Rhythm in the house

Rhythm in the house

grape vibe

Hot Chip

T here is something about February that makes the air taste cool and delicious as you course along the countryside. It is a treasured drive as you leisurely wind along the lush countryside in Nashik in Maharashtra, along the meandering roads. You can go Insta crazy here, with rural folk carrying wares, waiting to cross the road; school kids skipping along, moody cows ambling past turbaned farmers working in their fields. The paddy slowly morphs into tufted leafy ears propped up with sticks and threads as you swing into the heart of Nashik — the country’s wine producing region.

Grape vines abound as you weave your way through the small villages of Dindori and Dang district, with their colourful clusters of shops, and then take a detour off the highway to wing into the sprawling expanse of Sula vineyards.

Each year in February, SulaFest brings in a medley of performing artistes from across the world for a thumping rendition in its famed ampitheatre.
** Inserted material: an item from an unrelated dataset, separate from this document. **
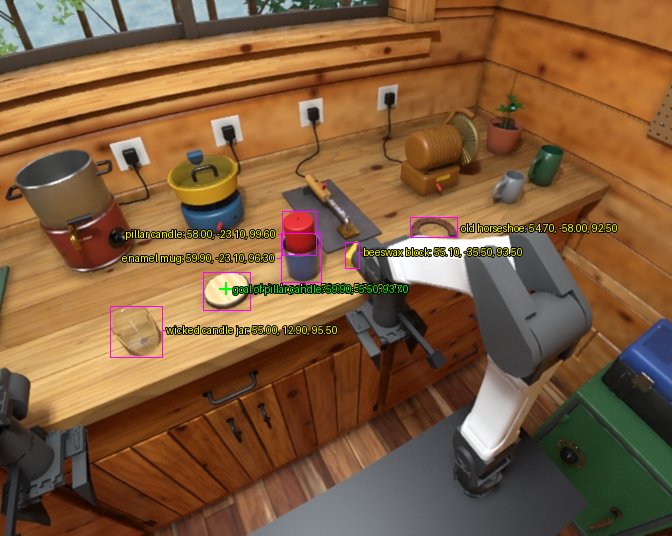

Of course, you do yoga in the morning, cycle under the stars, enjoy a personalised sommelier tour and toast the championed labels of reds and whites with haute cheese nibbles...as the cool breeze rushes in from the neighbouring Gangadhar Dam. But it is the music that makes the gathering spin.

With English synth-pop band Hot Chip setting the stage ablaze for the first time in India with its multi-instrumentalists Alexis Taylor, Joe Goddard, Al Doyle, Owen Clarke, and Felix Martin spinning tracks from their latest record. Think house and disco, think Hot Chip.

Dutch band My Baby brings in the blues, country and funk. “We are all about hypnotic energy dance,” says vocalist Cato van Djick. “India spells musical ties and influences including Indian classical music, but also old Bollywood soundtracks. We have come across some contemporary acts over the years and Daniel, our guitarist, is greatly influenced by Indian slide guitarist Debashish Bhattacharya. Daniel is also a Kiwi and enjoys cricket, like everyone in India,” she smiles and adds, “But of course the rich cultural heritage and beautiful and diverse nature of the country has always been a constant source of wonder for us.”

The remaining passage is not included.